Fue cuando dejaron morir a los hombres, las mujeres y los niños feos cuando sentí tristeza y los odié. Las hogueras con cadáveres ardían noche y día frente a las puertas del castillo, justo donde Anne se quedó dormida, y la nieve luchaba por cuajar contra el fuego y era vencida. A mí no me hubiera importado morir, ni pasar hambre o frío, ni me hubiera parecido más que un pasatiempo el látigo, el hierro candente o los golpes. Pero aquellos niños, los pobres, no disfrutaban, no habían sido iniciados en la magia de Anne y a los hombres guapos, a los monstruos limpios y ordenados, no les importaban sus gritos y sus llantos. Rescaté a algunos, dormidos, y lo arrastré a mi torre norte, pero no fui capaz de despertarlos. Ni cantándoles, ni cubriéndolos con cucarachas, ni golpeándolos con una vara con forma de y griega que ya empezaba a usar para apoyarme. Y como no conseguía despertarlos, me daba miedo que acabaran muriéndose.

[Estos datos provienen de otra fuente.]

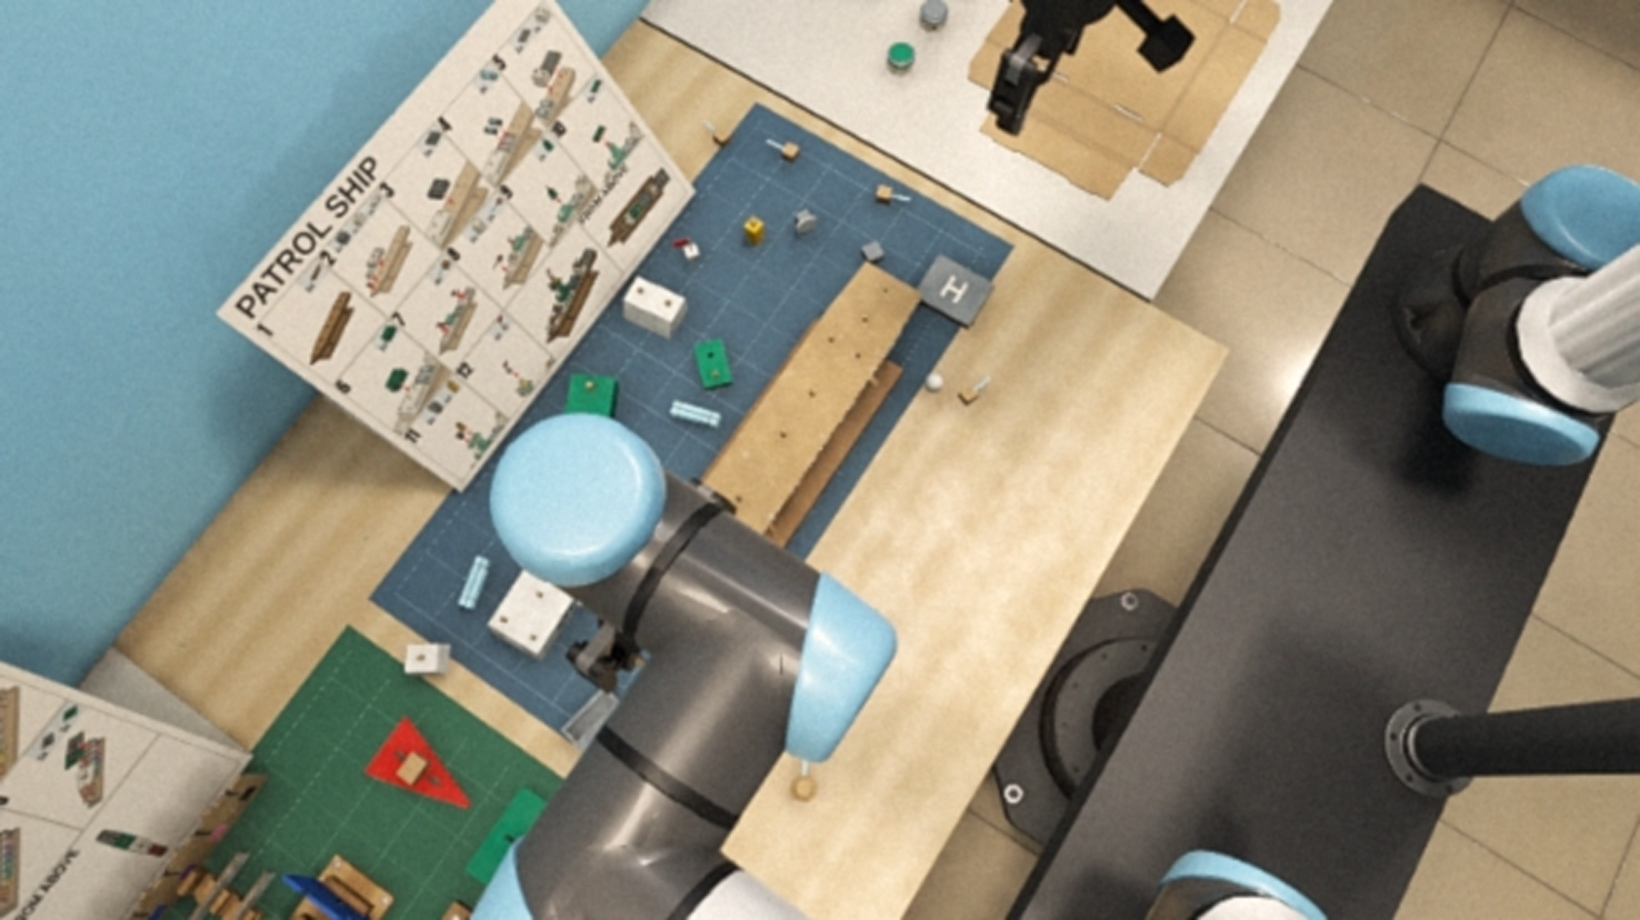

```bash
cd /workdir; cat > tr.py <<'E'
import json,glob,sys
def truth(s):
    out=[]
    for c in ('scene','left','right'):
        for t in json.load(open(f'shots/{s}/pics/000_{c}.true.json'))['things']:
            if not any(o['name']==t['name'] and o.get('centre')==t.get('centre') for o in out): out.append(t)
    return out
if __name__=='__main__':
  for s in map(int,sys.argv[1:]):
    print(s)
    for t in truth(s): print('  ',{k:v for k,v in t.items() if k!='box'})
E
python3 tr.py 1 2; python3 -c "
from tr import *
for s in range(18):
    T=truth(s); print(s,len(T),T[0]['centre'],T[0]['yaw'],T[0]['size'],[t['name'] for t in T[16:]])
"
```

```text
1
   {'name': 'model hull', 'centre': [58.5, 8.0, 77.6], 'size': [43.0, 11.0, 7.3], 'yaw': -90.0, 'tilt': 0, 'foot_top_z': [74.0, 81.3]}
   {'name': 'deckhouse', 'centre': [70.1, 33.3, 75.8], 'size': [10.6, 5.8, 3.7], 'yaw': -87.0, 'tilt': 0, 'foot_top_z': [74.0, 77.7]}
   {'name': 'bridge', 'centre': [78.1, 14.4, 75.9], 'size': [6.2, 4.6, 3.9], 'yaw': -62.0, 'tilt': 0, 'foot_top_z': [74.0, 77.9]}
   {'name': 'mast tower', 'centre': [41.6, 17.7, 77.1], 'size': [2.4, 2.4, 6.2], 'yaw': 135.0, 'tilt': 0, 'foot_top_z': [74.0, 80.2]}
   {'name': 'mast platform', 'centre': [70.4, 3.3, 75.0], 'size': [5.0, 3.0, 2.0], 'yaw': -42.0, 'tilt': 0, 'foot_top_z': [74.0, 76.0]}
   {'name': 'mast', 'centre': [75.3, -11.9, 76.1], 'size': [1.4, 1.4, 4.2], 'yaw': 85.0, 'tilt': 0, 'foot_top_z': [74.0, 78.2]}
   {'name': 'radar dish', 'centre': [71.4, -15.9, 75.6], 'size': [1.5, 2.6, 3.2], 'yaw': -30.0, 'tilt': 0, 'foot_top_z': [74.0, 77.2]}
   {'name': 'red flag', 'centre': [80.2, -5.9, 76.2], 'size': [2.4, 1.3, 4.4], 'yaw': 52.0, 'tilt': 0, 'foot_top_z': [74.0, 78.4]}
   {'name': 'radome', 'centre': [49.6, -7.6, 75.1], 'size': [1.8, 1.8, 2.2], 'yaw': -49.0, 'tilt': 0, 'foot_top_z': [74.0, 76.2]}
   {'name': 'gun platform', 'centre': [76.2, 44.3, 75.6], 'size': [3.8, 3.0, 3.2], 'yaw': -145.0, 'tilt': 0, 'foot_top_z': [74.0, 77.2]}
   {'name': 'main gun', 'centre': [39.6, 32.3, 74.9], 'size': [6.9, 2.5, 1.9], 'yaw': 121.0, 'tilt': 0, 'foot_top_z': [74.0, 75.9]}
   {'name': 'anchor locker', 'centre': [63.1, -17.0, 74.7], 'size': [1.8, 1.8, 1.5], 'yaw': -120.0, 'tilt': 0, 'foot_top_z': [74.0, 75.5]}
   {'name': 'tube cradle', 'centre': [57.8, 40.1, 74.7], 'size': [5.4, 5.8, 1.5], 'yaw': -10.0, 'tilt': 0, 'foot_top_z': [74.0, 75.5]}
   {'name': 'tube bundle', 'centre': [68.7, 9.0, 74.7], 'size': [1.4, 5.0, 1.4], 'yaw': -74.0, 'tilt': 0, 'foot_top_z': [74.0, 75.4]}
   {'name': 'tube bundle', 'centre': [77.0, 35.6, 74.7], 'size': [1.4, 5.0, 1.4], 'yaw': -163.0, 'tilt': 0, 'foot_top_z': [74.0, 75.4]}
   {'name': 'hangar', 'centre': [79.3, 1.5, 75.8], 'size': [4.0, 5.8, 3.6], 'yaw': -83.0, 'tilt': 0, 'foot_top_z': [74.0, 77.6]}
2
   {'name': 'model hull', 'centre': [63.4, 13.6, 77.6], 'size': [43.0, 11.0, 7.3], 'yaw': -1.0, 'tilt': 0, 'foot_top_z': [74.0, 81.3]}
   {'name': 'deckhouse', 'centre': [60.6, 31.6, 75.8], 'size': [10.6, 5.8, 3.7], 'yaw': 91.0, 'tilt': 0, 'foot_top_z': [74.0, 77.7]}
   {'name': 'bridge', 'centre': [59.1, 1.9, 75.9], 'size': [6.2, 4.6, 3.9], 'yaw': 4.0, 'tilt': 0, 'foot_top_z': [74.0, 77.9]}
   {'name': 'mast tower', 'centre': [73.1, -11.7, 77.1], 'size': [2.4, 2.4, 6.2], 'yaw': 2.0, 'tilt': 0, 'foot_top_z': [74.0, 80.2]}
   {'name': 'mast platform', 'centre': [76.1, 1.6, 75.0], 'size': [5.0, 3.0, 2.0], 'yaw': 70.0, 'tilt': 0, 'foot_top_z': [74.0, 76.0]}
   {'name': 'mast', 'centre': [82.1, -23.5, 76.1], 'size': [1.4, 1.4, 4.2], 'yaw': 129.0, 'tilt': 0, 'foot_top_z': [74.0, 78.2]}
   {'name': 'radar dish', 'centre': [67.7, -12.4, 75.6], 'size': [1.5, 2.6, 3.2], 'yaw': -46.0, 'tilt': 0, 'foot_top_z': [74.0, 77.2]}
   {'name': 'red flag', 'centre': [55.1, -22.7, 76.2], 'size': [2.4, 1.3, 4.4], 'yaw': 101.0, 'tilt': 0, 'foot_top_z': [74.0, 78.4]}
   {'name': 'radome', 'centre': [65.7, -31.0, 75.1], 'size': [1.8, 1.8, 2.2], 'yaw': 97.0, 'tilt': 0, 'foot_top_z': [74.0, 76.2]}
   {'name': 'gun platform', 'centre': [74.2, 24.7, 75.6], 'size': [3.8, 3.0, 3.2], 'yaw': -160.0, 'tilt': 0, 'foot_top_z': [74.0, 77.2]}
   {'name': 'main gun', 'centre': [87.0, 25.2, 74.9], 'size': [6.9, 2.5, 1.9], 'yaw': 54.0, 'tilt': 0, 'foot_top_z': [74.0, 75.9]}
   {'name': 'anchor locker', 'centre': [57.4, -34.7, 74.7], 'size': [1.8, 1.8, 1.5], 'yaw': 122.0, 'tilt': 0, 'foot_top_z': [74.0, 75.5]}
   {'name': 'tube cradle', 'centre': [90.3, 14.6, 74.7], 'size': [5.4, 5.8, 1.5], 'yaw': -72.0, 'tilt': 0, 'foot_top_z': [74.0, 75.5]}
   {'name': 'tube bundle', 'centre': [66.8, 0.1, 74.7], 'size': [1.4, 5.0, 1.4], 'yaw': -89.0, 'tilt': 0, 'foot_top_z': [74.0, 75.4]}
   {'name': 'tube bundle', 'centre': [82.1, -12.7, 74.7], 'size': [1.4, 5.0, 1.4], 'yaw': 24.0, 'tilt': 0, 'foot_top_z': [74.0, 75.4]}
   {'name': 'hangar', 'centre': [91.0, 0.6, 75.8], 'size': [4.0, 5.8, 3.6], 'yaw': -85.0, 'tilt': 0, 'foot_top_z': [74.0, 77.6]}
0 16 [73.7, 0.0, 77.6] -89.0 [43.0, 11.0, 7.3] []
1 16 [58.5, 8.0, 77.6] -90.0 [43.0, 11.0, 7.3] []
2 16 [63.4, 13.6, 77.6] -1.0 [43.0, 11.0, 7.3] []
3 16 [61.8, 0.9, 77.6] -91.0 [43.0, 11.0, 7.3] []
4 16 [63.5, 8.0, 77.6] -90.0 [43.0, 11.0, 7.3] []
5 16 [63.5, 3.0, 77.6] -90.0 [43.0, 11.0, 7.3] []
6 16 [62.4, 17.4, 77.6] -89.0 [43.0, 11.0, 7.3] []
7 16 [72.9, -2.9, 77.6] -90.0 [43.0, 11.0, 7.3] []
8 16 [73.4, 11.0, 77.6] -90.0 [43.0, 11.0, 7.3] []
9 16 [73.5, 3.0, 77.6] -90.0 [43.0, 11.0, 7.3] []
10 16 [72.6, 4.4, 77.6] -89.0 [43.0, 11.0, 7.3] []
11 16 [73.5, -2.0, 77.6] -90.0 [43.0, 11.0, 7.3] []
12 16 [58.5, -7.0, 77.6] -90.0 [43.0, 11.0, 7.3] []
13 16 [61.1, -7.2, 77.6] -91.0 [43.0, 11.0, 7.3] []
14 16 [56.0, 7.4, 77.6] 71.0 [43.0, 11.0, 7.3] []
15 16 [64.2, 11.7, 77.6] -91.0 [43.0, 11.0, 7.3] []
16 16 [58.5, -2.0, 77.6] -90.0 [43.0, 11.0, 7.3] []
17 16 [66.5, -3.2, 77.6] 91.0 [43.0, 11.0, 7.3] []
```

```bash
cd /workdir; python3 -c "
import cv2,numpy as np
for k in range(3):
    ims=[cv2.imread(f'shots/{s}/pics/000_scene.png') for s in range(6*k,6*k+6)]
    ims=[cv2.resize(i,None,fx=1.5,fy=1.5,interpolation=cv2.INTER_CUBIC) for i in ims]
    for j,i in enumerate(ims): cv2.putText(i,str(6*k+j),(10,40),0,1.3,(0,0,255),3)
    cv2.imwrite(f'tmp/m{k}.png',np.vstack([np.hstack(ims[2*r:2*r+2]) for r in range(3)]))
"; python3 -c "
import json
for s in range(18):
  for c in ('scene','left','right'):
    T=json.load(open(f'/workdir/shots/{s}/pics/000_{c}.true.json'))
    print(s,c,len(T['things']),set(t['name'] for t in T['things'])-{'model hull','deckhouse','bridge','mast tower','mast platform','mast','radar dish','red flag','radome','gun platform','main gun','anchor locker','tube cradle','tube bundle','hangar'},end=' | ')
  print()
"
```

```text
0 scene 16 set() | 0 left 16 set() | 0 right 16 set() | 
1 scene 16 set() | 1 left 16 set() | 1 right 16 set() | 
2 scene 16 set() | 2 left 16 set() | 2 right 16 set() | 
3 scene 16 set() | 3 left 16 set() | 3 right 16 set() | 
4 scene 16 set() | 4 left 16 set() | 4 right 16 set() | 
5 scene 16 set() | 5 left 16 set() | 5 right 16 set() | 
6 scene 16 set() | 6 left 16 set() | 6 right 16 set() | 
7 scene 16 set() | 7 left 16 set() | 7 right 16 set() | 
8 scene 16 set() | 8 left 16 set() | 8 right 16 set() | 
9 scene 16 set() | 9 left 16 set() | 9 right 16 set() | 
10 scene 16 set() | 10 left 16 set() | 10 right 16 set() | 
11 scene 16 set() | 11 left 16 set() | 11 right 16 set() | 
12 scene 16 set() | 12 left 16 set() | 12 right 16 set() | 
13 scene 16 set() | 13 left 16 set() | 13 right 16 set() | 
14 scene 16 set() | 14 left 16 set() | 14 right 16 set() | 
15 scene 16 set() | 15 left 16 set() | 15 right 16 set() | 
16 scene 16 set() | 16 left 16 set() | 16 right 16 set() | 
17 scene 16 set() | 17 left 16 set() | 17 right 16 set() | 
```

Ayer, los monstruos limpios empezaron a recoger sus cosas. Pensé en dormirme en la nieve para que me llevasen como a Anne, pero hoy he sentido el calor de los restos de la hoguera, encendida durante semanas, y he decidido que me quedaré para siempre en Wewelsburg, en el centro del viejo mundo. Que recogeré la ceniza de los hombres, las mujeres y los niños feos que ha entrado por puertas y ventanas, volando con el simpático viento helado, y que con ella escribiré mi historia en las paredes negras de mi amada torre norte.